Death is perfection, everything else is relative on Editions Mego – Touching Extremes – Massimo Ricci

Touching Extremes

Editions Mego

Subsequent to a series of personal losses, France Jobin – Montreal’s minimalist composer of deserved renown – was forced to come to terms with something that haunts the existence of countless beings. As pathetic as this usually appears (courtesy of the average human’s shallowness), she attempted a rational collocation of chaos in her life, at the same time recognizing death as the ultimate symbol of a not better specified “perfection”. The introductory notes quote an excerpt from David Deutsch’s book The Fabric Of Reality, grounded

on the theory of phantom photons. Now, when it comes to photons this writer’s cynical experience translates as follows: interesting stuff on paper, yet inevitably destined to become, in most cases, food for pseudo-intellectual exhibition of the self (though I’m convinced that Jobin doesn’t belong to that category). After all, everyone is entitled to clutching at the straws of unearthly conjectures to put a measure of order in their own mind. Particularly when the grim reaper comes around waving us hello under various guises, which – in this day and age – happens quite frequently, including the cerebral demise of selected wannabe “authorities” dabbling in issues beyond their reach.

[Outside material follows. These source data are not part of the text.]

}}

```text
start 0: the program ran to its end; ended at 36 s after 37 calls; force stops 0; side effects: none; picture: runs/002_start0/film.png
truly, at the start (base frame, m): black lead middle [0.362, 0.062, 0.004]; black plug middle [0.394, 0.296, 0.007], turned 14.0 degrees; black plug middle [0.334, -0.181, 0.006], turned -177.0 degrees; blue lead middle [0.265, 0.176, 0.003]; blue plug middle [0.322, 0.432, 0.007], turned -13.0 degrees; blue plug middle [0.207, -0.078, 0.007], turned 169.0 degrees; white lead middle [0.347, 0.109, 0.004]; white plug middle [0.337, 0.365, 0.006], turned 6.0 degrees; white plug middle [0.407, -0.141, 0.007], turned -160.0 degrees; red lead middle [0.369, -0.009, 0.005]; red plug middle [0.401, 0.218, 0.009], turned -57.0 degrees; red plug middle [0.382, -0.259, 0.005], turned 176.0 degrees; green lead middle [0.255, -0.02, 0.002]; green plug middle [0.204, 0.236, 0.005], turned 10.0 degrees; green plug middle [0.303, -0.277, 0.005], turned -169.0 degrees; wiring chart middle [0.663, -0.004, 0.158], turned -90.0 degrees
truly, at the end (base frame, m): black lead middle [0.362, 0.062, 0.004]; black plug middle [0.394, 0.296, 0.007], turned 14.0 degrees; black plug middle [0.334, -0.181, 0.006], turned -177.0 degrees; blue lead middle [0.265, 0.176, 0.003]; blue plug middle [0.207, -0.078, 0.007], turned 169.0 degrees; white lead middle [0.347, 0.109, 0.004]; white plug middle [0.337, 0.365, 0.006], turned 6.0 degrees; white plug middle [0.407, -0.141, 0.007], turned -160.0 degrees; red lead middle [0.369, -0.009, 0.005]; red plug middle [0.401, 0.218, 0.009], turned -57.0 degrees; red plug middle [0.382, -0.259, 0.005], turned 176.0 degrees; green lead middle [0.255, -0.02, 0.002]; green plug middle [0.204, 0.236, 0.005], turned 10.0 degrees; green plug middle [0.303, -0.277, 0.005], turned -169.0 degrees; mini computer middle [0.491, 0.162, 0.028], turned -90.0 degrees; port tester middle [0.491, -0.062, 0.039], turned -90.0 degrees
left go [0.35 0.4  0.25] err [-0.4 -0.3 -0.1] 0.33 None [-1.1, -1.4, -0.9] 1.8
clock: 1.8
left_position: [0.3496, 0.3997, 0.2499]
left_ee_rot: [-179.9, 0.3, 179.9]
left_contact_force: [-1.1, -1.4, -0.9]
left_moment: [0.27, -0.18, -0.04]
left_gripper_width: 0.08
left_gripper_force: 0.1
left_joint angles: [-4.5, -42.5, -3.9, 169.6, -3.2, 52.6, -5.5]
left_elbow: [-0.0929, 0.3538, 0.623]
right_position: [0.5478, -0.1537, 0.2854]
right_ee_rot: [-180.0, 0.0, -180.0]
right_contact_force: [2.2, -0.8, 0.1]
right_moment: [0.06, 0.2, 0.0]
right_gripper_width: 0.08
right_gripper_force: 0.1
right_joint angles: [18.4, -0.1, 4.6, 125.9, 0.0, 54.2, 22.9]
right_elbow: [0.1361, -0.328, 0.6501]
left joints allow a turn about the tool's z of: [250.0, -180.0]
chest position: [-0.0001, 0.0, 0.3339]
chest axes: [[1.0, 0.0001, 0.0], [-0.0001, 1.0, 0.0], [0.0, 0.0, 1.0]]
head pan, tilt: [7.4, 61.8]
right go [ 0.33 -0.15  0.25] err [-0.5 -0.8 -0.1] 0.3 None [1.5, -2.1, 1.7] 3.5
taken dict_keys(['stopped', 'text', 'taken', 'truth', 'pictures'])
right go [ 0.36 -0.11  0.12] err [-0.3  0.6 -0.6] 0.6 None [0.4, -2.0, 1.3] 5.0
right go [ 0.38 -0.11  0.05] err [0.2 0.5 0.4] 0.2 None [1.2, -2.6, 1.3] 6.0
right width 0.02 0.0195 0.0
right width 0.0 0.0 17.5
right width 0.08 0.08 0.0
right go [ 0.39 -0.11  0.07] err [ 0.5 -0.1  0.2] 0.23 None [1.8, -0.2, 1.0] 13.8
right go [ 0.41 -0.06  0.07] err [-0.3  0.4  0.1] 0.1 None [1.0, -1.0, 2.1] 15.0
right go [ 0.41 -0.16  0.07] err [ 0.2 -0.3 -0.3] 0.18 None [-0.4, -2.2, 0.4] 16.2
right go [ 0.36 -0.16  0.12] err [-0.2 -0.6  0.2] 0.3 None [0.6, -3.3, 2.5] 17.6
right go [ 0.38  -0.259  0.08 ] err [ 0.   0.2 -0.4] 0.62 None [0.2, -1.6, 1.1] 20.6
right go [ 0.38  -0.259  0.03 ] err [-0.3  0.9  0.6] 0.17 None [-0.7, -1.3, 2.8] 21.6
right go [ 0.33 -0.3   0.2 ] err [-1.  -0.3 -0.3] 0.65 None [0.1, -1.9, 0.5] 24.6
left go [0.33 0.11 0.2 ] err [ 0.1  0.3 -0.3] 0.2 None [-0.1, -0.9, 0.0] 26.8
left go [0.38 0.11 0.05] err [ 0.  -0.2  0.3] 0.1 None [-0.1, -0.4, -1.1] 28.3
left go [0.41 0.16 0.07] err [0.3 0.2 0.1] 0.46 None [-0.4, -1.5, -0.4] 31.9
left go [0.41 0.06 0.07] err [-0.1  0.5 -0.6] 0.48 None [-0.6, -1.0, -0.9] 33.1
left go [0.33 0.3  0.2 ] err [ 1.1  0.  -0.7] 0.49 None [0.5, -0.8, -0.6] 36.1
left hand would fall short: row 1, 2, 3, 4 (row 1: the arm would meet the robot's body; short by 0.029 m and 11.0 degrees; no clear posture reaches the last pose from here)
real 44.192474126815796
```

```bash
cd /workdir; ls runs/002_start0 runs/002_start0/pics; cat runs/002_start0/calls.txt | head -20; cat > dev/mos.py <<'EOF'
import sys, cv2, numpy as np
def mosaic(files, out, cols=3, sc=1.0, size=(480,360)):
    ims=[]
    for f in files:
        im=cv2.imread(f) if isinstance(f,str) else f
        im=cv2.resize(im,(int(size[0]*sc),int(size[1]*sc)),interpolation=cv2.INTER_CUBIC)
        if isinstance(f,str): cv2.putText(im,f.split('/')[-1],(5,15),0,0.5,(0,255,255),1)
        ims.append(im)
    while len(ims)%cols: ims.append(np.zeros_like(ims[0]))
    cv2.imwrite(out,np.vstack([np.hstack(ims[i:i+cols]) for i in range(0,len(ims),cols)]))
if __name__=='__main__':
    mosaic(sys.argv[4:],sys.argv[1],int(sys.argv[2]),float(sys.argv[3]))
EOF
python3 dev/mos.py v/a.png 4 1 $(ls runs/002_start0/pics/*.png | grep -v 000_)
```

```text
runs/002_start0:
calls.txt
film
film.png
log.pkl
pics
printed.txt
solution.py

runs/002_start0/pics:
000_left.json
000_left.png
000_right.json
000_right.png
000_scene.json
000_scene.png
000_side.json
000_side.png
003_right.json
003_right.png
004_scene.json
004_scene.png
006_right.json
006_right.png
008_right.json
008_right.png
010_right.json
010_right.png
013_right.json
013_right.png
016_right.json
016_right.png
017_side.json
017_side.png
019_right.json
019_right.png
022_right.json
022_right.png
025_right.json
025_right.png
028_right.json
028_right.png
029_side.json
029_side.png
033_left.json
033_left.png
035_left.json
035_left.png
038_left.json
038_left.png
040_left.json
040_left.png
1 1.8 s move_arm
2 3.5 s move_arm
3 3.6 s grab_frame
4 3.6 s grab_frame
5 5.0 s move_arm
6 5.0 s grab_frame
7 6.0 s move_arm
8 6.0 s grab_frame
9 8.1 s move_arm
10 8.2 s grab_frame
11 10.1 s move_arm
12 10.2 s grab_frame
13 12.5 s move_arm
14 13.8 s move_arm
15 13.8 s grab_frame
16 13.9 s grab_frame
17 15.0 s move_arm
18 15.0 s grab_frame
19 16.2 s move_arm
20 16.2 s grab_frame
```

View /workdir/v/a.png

Fortunately, besides any cognitive necessity Jobin is an expert sound assembler. The music she created for this album derives entirely from a Buchla 200 analog synthesizer, except for a shorter and less assuaging track – “Soar” – made with Klara Lewis and exclusively available in the digital version. The longer pieces “Inertia” and “P”, however, represent everything that needs to be (un)told. There’s an answer to every question, there’s calmness behind any anxious doubt if only one delves in the right combination of frequencies. Jobin concocted textural trails that stay with the listener unobtrusively, typically projecting one or two suspended chords. The result amalgamates perfectly with our environment when played at moderate volume. Still, the apparent stasis is perturbed by the very pulsation that it contains. We detect imperceptible subsurface discolorations, brief dissipations of energy across the harmonic flawlessness, a few dynamic weaknesses and slight distortions in an otherwise rather narcotic flux. It’s sorrow-inducing, brain-quietening, and profoundly individual.